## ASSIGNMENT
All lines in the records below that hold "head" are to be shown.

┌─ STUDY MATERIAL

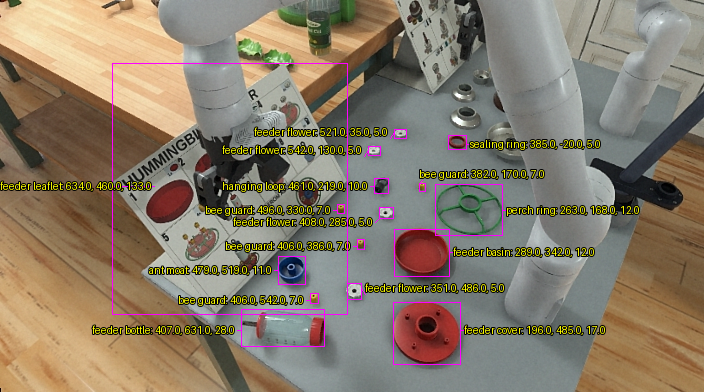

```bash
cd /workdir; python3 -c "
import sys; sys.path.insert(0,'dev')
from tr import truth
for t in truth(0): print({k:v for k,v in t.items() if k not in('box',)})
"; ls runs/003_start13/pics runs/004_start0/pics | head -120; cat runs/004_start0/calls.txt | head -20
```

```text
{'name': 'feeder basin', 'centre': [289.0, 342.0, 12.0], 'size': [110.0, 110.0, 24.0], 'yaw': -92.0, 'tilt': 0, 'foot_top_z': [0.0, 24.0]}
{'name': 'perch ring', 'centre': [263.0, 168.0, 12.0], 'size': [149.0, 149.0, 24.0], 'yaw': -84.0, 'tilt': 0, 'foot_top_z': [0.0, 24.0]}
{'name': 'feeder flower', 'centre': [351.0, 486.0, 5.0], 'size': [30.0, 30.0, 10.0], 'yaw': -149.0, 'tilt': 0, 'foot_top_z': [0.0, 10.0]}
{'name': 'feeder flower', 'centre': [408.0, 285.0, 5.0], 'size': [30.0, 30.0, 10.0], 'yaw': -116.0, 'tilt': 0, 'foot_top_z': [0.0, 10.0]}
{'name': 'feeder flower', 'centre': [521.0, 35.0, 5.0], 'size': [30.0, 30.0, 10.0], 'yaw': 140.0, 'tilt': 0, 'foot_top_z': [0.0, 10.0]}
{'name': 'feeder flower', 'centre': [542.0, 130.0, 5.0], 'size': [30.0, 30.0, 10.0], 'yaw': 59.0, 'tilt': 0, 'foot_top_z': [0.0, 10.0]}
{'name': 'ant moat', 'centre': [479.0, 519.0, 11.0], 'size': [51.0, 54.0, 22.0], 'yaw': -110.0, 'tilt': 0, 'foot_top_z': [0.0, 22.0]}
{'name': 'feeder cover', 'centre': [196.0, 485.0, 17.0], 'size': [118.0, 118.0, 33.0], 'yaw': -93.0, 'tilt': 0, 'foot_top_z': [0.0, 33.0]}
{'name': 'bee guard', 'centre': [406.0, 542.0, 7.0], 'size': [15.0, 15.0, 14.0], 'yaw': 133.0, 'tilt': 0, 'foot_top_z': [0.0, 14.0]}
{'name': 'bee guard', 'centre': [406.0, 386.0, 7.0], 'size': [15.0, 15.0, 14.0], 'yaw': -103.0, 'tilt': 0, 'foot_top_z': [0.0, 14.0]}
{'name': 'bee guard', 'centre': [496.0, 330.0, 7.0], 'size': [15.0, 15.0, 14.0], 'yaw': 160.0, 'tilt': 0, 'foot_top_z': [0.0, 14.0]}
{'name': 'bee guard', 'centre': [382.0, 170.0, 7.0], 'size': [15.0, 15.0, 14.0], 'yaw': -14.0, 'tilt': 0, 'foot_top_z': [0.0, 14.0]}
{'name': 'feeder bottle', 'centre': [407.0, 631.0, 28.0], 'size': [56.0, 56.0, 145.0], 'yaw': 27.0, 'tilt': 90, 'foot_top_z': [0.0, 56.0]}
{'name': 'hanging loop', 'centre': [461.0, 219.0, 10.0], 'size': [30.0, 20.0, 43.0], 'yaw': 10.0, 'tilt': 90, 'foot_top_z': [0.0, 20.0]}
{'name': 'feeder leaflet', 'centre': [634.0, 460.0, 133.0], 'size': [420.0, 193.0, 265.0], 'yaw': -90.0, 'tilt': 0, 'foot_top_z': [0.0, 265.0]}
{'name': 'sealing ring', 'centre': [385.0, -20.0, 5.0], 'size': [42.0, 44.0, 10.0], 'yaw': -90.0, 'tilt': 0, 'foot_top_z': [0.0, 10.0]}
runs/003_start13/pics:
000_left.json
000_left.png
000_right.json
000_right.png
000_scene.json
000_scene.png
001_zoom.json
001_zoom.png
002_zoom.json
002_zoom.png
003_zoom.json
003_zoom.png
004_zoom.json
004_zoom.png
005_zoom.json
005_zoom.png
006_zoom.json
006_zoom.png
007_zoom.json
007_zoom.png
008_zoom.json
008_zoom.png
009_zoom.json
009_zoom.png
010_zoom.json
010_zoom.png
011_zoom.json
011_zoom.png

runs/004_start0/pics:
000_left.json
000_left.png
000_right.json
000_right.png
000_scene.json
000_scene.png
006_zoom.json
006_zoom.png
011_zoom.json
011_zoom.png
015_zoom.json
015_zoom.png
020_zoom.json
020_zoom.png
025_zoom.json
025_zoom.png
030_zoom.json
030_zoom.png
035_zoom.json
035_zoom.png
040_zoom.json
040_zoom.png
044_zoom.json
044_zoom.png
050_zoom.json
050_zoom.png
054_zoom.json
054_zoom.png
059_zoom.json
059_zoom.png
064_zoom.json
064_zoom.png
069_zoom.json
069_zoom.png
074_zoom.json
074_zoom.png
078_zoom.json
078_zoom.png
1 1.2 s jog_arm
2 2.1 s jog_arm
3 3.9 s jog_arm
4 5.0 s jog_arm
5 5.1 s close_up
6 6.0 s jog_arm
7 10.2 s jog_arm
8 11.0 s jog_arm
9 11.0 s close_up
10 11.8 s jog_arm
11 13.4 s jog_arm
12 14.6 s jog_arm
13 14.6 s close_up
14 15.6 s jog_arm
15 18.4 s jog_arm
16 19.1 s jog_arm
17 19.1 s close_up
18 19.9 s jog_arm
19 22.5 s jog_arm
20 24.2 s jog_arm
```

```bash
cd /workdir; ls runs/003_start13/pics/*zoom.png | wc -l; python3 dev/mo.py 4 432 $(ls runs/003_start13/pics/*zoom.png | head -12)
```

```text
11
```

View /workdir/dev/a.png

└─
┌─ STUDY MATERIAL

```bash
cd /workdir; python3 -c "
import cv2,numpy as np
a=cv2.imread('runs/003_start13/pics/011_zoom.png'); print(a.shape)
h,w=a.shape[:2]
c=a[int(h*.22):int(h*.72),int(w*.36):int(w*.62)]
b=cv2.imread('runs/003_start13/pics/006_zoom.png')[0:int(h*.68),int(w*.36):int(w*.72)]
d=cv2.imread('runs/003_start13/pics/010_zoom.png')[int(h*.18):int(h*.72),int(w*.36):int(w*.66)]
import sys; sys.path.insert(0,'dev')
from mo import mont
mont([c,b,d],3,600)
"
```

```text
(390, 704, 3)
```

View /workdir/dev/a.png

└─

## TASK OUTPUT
"; ls runs/003_start13/pics runs/004_start0/pics | head -120; cat runs/004_start0/calls.txt | head -20
cd /workdir; ls runs/003_start13/pics/*zoom.png | wc -l; python3 dev/mo.py 4 432 $(ls runs/003_start13/pics/*zoom.png | head -12)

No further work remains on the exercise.